'Vovó viajante' de Maringá roda o mundo dentro de um carro
A “vovó viajante”, que prefere não criar roteiros, se permite voltar aos destinos preferidos e descobrir as belezas que a estrada reserva, sem pressa. | Foto: Arquivo Pessoal

Aos 67 anos

'Vovó viajante' de Maringá roda o mundo dentro de um carro

Cidade por Brenda Caramaschi em 03/09/2025 - 09:42

Aos 67 anos, a viajante maringaense Roseli Jardim conheceu 13 estados brasileiros e rodou por outros três países nos últimos três anos - tudo isso a bordo de um carro pequeno, sozinha, contando apenas com a companhia dos bichos de estimação em parte do trajeto. Todas as viagens são bancadas apenas com a aposentadoria que recebe.

Roseli Jardim trabalhou no comércio por boa parte da vida, foi casada por 25 anos, criou dois filhos e viu os três netos crescerem. Depois de se separar, se mudou para um pequeno contêiner, uma quitinete, no terreno de um irmão, mas o sonho, de verdade, era fazer a vida caber na mala. [ouça o áudio acima]

Sem carro grande, sem motorhome, sem mesmo fazer uma grande economia para juntar uma reserva financeira, ela entrou no Chevrolet Onix 1.0 que dirigia acompanhada de um galo e uma cachorrinha de estimação e pegou estrada sem destino certo e sem data para voltar. [ouça o áudio acima]

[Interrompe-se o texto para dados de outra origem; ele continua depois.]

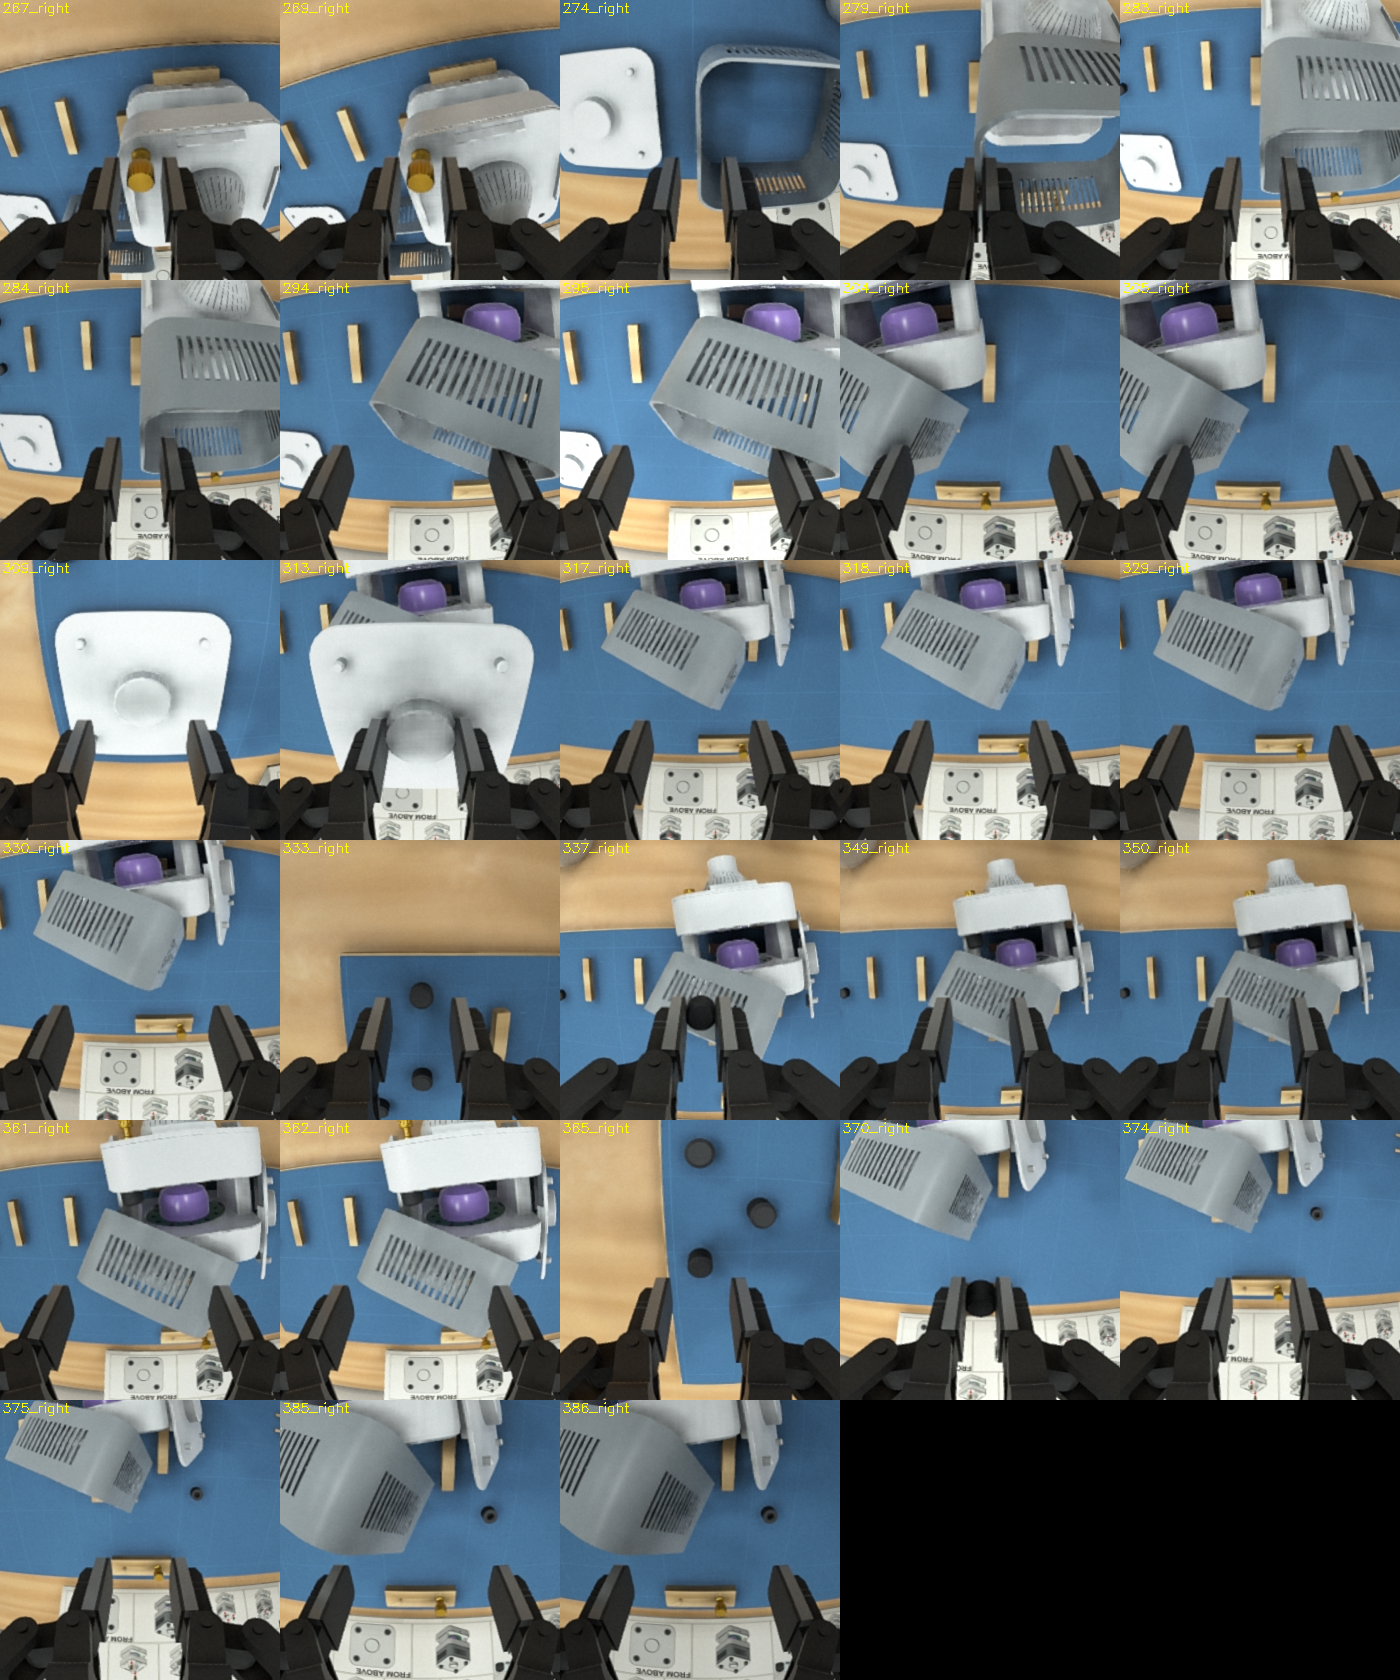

Aos filhos, Roseli disse apenas que viajaria até Porto Seguro, na Bahia, mas não deu muitas explicações. A primeira parada foi em Brasília, de lá, seguiu para o Espírito Santo passando por Minas Gerais e, depois, começou a subir pelo litoral nordestino, chegando até o Maranhão. No banco de trás, em uma gaiola, seguia o galo que ela tinha em casa e havia comprado para “pegar escorpiões” e no banco do passageiro seguia Fada, a cachorrinha que chegou na vida de Roseli ainda filhote. Mas a primeira sensação, ao fechar a porta do carro sem rumo e sem volta certa, era uma só: medo. [ouça o áudio acima]

O percurso durou sete meses e, pela estrada e nas paradas, ela ia fazendo amizades. Roseli só voltou para Maringá porque o irmão, com quem ela dividia o terreno onde vivia na cidade, faleceu. A experiência de viver em um carro mostrou que, mesmo morando em uma quitinete, ela tinha muito mais coisas do que precisava. [ouça o áudio acima]

Roseli bolou um novo roteiro inicial, se desfez do que tinha, doando móveis para os filhos e deixou o galo de estimação na casa de um deles, que morava no sítio. O galinho acabou morrendo tempos depois, atacado por cães, mas a cadelinha Fada, já idosa, estava novamente no banco do passageiro quando, em fevereiro de 2024, a maringaense embarcou na nova aventura com um destino em mente: Ushuaia, uma cidade turística na Argentina que fica no arquipélago da Terra do Fogo, no extremo sul da América do Sul, conhecido como "fim do mundo". 

O sonho parecia distante, mas aos poucos, ela foi percorrendo o Sul do Brasil. Passou um tempo em Urubici (SC), ficou um período em Gramado (RS), passou por Uruguaiana, saindo das terras gaúchas e, em janeiro de 2025, entrou na Argentina. Ao chegar ao país vizinho, ela se apavorou. [ouça o áudio acima]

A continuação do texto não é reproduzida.